After the start of World War I, Dickinson returned to the U.S. in September 1914. Lacking resources, he moved in with his mother, widowed sister and her son in the Bronx. He shortly participated in several group exhibitions at the Daniel Gallery, ultimately receiving his first solo gallery show there in 1923. He spent the summer of 1924 in Omaha, Nebraska, where he produced a series of drawings of the Peters Mills granaries and factory complex. He lived in Quebec from 1925 to 1926, where he painted landscapes and street scenes. By the end of the 1920s, he had established a reputation as an important American modernist and his works had entered public and private collections.

In June 1930, Dickinson moved to Spain with friend and fellow painter Oronzo Gasparo, looking for a cheap place to live and paint. Dickinson's money ran out by that autumn, but before he could leave Spain he was hospitalized with double pneumonia. He died three days later, on November 25, 1930, in Irun, Spain, and was buried there. He had long been in poor health, suffering from alcoholism among other conditions.

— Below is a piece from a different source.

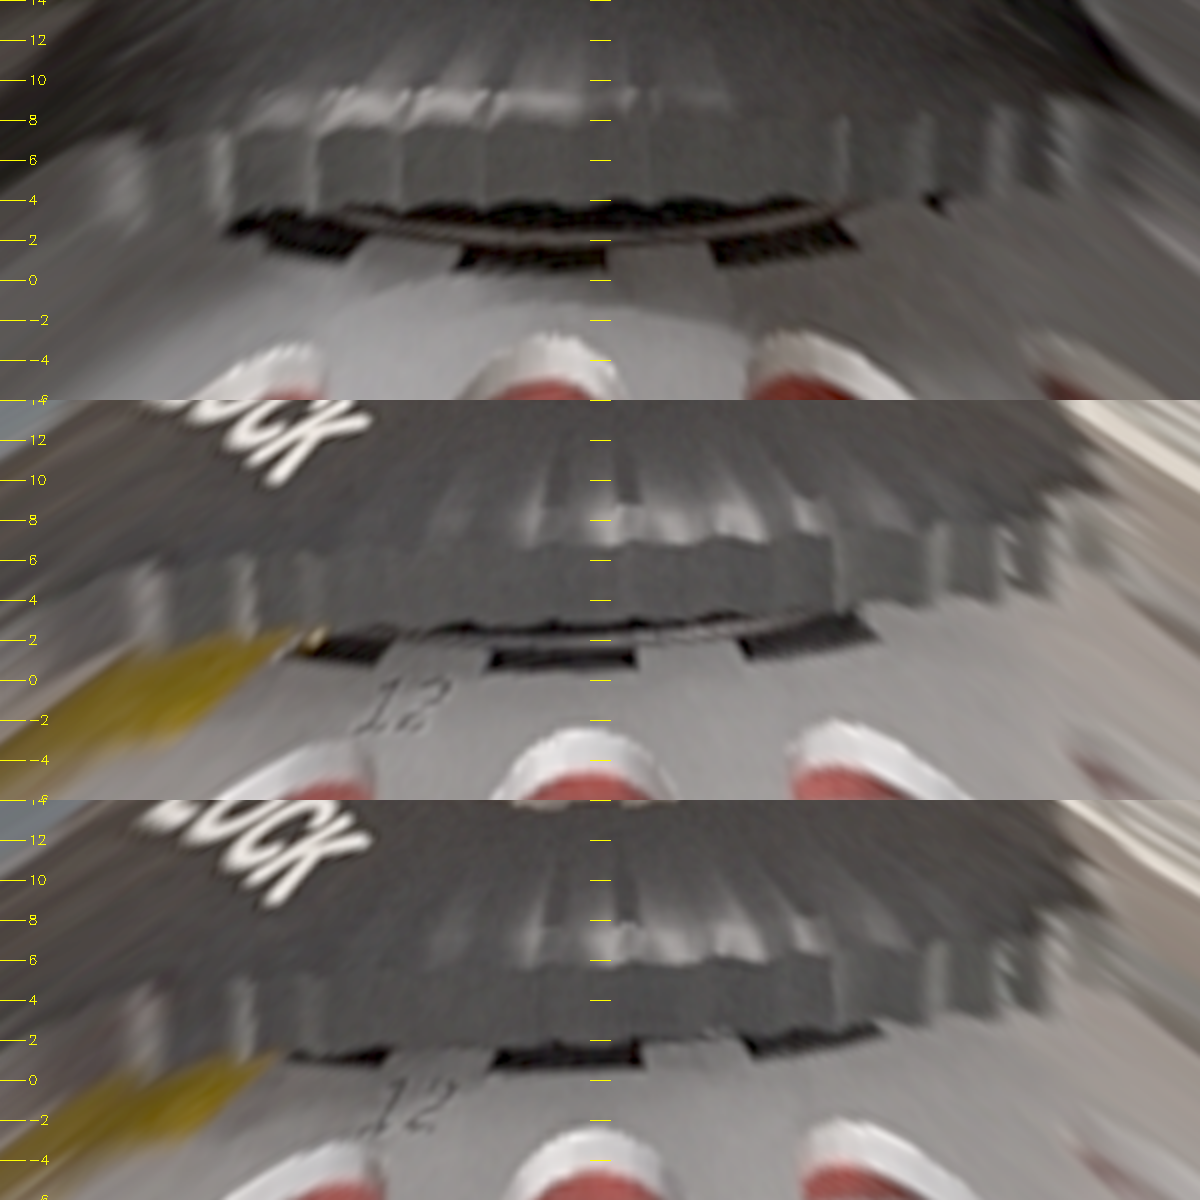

Dickinson posthumously received his first solo museum show, staged at The Phillips Collection in 1931 by its founder and director Duncan Phillips, who had admired Dickinson's work.

==Work==
Dickinson was one of the first American artists to focus on industrial subjects. He was working in the Precisionist mode by at least 1915, and his depictions of factories and granaries predate those of fellow Precisionists Charles Sheeler and Charles Demuth. Dickinson was motivated by a reverence for the benefits of technology and industry to humanity, as well as an interest in its formal qualities. Many of his industrial scenes were imaginary (such as Factory (c. 1920), pictured at right), though his work later shifted towards a greater realism. Dickinson also produced many landscapes, depicting the Harlem River at many times during his life, though he was most interested in the cut-stone architecture that lined and crossed the river. He painted numerous still lifes of man-made objects, with table-top settings depicting "simple dining" being a recurring theme.

Experimenting with a variety of techniques and styles, his work showed influence from a number of avant-garde art movements, such as Cubism, Futurism, Fauvism, and Synchromism. His use of color was expressive, showing his influence by the Post-Impressionists and Fauves. His later work, though superficially in a Precisionist style, utilizes off-balance, expressionistic compositions with jagged diagonals. Some of his work in the 1920s was also observed by critics as having an Oriental influence, believed to derive from his studies of Japanese ukiyo-e art.

Dickinson produced fewer than two hundred works during his twenty-year career. He usually did not sign or date his works, which together with his stylistic experimentation makes it difficult to place them in a chronology.